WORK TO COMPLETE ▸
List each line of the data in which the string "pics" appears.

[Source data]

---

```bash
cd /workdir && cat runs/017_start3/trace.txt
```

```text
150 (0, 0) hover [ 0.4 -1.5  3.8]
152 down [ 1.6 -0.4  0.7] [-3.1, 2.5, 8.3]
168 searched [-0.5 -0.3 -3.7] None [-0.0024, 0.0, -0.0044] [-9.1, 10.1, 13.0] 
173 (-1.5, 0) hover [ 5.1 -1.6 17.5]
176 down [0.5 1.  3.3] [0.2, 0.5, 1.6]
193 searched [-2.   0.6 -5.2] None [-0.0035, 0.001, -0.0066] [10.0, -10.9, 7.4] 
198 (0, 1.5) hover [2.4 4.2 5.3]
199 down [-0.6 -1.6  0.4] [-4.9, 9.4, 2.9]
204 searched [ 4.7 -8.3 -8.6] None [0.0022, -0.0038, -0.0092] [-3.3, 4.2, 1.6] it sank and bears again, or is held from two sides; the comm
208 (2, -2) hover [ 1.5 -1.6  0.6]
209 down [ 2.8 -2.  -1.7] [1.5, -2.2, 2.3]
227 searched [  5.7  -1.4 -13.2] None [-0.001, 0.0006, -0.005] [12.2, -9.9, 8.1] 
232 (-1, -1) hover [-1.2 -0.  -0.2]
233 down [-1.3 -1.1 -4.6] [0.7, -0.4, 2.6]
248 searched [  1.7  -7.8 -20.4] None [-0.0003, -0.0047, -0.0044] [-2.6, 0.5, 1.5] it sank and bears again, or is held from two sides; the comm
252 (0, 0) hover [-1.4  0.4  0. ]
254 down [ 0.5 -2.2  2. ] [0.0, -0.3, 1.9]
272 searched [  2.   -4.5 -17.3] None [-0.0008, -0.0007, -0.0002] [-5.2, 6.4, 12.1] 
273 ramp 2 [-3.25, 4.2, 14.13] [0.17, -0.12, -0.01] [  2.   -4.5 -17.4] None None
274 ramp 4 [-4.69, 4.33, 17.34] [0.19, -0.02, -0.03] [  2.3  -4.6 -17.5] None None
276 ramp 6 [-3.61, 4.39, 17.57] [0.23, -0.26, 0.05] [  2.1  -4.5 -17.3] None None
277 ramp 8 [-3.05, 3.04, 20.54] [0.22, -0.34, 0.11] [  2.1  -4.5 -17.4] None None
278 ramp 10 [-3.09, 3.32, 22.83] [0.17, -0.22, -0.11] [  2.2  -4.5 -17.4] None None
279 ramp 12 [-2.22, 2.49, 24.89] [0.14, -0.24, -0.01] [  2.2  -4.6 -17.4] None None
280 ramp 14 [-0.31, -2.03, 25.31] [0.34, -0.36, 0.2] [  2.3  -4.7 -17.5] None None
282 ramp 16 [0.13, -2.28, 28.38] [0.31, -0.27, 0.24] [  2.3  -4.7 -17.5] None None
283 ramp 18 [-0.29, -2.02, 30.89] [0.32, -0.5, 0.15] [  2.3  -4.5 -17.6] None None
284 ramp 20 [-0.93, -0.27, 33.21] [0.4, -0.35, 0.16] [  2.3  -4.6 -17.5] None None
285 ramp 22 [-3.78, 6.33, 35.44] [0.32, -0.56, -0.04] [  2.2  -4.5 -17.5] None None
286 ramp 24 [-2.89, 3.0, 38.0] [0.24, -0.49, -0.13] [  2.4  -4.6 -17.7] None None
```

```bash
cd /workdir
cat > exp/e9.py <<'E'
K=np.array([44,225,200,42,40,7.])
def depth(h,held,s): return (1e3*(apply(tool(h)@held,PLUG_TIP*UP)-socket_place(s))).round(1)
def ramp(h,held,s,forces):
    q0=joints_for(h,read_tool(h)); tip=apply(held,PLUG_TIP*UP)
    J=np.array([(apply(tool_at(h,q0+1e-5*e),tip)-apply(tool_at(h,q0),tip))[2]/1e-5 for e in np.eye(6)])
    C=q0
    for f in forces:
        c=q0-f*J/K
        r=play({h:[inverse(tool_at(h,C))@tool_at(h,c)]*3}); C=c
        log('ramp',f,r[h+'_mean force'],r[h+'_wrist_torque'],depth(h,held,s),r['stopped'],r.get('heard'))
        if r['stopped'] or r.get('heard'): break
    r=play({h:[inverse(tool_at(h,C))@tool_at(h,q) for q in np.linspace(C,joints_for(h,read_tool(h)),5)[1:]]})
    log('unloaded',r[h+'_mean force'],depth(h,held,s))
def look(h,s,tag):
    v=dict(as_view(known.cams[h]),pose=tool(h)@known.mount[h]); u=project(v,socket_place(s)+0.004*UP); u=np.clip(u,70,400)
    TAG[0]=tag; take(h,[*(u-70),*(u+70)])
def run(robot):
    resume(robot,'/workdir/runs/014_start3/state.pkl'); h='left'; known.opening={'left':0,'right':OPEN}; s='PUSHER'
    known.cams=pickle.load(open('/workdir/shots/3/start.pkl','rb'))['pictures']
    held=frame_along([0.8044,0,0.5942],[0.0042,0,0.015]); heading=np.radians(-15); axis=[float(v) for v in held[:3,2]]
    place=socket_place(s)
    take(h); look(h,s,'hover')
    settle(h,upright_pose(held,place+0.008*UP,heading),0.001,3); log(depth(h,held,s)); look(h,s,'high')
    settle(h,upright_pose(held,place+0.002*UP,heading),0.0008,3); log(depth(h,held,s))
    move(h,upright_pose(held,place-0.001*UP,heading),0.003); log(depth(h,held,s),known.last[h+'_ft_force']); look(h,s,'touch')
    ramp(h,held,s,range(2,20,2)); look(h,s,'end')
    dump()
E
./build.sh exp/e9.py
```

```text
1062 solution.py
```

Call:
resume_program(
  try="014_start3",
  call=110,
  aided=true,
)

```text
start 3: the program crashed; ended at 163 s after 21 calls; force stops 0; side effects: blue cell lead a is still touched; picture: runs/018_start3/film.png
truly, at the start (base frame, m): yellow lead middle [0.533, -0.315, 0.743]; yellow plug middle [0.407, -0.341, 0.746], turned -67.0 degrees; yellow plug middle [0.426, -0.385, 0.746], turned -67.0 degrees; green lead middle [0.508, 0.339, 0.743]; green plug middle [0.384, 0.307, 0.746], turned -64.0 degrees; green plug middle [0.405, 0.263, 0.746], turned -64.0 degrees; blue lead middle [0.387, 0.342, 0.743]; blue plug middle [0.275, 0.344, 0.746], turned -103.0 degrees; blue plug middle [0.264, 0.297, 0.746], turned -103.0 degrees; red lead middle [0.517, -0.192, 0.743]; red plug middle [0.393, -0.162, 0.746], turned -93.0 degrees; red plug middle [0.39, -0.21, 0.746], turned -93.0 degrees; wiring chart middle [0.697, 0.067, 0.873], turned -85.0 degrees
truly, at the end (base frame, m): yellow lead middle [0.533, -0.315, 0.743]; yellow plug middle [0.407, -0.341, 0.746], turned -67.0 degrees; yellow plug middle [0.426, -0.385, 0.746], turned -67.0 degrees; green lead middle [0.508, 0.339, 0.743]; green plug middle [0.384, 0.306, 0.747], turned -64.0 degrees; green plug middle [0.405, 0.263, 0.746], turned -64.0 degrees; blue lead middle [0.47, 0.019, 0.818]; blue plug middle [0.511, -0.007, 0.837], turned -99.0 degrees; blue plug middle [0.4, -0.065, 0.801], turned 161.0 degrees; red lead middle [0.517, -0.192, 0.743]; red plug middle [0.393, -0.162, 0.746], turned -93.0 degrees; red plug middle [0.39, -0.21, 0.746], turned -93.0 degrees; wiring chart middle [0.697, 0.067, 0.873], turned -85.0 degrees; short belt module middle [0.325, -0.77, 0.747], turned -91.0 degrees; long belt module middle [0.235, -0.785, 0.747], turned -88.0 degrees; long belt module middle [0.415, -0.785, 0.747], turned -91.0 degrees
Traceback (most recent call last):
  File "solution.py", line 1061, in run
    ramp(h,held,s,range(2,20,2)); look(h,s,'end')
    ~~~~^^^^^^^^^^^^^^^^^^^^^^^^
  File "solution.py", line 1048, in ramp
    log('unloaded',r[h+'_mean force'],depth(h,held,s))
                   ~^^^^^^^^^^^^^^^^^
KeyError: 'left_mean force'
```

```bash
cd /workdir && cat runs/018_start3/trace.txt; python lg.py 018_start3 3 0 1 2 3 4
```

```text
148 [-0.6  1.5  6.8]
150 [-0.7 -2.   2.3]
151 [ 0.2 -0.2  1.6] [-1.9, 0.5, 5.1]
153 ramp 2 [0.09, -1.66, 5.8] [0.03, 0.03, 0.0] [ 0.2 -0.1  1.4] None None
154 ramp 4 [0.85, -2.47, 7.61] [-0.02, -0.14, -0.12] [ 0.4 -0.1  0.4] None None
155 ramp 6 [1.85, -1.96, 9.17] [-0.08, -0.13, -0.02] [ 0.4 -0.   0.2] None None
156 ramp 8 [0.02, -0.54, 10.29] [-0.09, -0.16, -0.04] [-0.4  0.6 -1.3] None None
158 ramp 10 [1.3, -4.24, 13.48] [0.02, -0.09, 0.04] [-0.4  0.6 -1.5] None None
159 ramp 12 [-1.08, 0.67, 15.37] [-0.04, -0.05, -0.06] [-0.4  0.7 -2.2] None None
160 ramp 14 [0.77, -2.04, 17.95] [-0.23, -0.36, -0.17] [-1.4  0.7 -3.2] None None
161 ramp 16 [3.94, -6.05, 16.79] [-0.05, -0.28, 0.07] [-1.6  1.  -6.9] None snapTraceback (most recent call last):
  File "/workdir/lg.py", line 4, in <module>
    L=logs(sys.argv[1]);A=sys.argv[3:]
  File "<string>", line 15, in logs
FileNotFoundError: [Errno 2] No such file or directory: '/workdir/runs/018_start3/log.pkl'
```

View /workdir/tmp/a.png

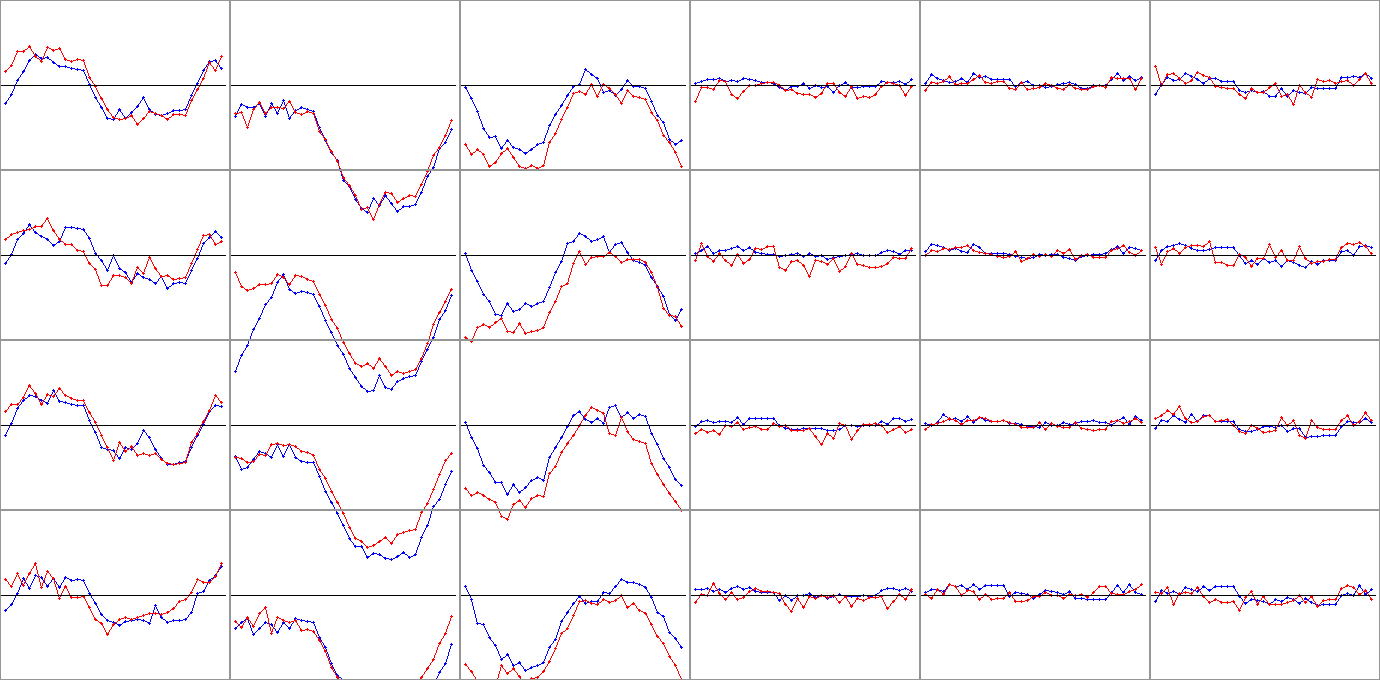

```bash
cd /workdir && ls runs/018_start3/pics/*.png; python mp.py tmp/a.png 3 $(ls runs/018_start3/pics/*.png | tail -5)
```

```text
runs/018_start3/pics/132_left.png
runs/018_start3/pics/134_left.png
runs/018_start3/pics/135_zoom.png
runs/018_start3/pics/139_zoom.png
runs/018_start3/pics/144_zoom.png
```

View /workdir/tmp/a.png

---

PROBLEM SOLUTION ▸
cd /workdir && ls runs/018_start3/pics/*.png; python mp.py tmp/a.png 3 $(ls runs/018_start3/pics/*.png | tail -5)
runs/018_start3/pics/132_left.png
runs/018_start3/pics/134_left.png
runs/018_start3/pics/135_zoom.png
runs/018_start3/pics/139_zoom.png
runs/018_start3/pics/144_zoom.png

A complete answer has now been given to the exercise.